Ibadah haji yang merupakan Rukun Islam kelima dinilai hanya main-main seperti mutar ka’bah tujuh kali di sebut thawaf, lempar jumrah termasuk wukuf di arafah yang dianggap seperti berkemah biasa.
“Haji itu realitasnya seperti orang main-main. Camping-campingan, muter—muter bangunan, mondar-mandir namanya sya’i, lempar-lemparan, kena setan ngak? Itu semua main-main,” kata Pengasuh Pondok Pesantren Cadangpinggan Indramayu, Jawa Barat DR KH Abdul Syakur Amin (Buya Syakur) dalam video yang beredar.
Kata Buya Syakur, ibadah haji merupakan melanjutkan tradisi yang sudah ada sebelumnya di jazirah Arab. “Itu artinya ibadah haji bukan syariat langsung dari Nabi Muhamamd tetapi tradisi itu sudah ada sebelum Nabi Muhammad lahir. Kaerifan lokal di jazirah Arabiya,” ungkap Buya Syakur.
Buya Syakur mengatakan, haji merupakan kegiatan napak tilas yang pernah dilakukan Nabi Ibrahim dalam mencari Tuhan.
“Napak tilas tentang seseorang yang mencari Tuhan namanya Nabi Ibrahim. Dan Nabi Ibrahim panutan Nabi Muhammad,” pungkasnya.
Melansir Kompas.com edisi 1 Juli 2022, ibadah haji pertama kali diperintahkan Allah SWT kepada Nabi Ibrahim.
Setelah selesai membangun Ka’bah, Allah SWT memerintahkan Nabi Ibrahim untuk menyerukan pada manusia untuk melaksanakan haji.
“Dan serulah manusia untuk mengerjakan haji, niscaya mereka akan datang kepadamu dengan berjalan kaki atau dengan mengendarai onta yang kurus. Mereka akan datang dari segenap penjuru yang jauh” (QS. al-Hajj: 27).
Dari bukit di selatan Ka’bah, Jabal Qubays, Nabi Ibrahim menyerukan perintah ibadah Haji.
Setelah itu, Malaikat Jibril menunjukkan pada Nabi Ibrahim Bukit Shafa, marwah hingga perbatasan Tanah Haram untuk diletakkan batu-batu.
Sejak saat itu Nabi Ibrahim melaksanakan ibadah Haji sesuai tata cara yang diajarkan hingga akhir hayatnya.
Tata cara ibadah haji ini kemudian dilanjutkan oleh putranya, Nabi Ismail.
Dikutip dari Kompas.com edisi 1 Juli 2022, sepeninggal Nabi Ibrahim dan Nabi Ismail, tata cara dan tujuan ibadah haji banyak diubah bangsa Arab.
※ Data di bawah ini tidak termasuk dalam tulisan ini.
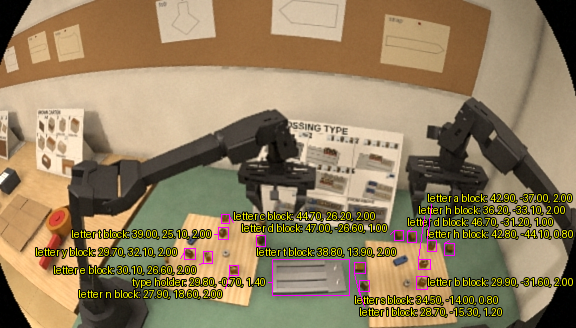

Tata cara ibadah Haji yang diterapkan Nabi Ibrahim dan Nabi Ismail tercampur dengan tradisi yang menyimpang.
Di sekitar Ka’bah dan Tanah Haram bahkan terdapat patung dan berhala.
Tradisi menyimpang masyarat Arab jahiliyah ini baru berubah setelah datangnya Nabi Muhammad, nabi terakhir yang diutus Allah SWT.
Pada masa kenabiannya, Nabi Muhammad diutus untuk memperbarui syariat Nabi Ibrahim dan meluruskan kekeliruan yang telah berlangsung selama ribuan tahun.
Pada masa Nabi Muhammad, Ka’bah dikembalikan sebagai tempat suci umat muslim hingga saat ini.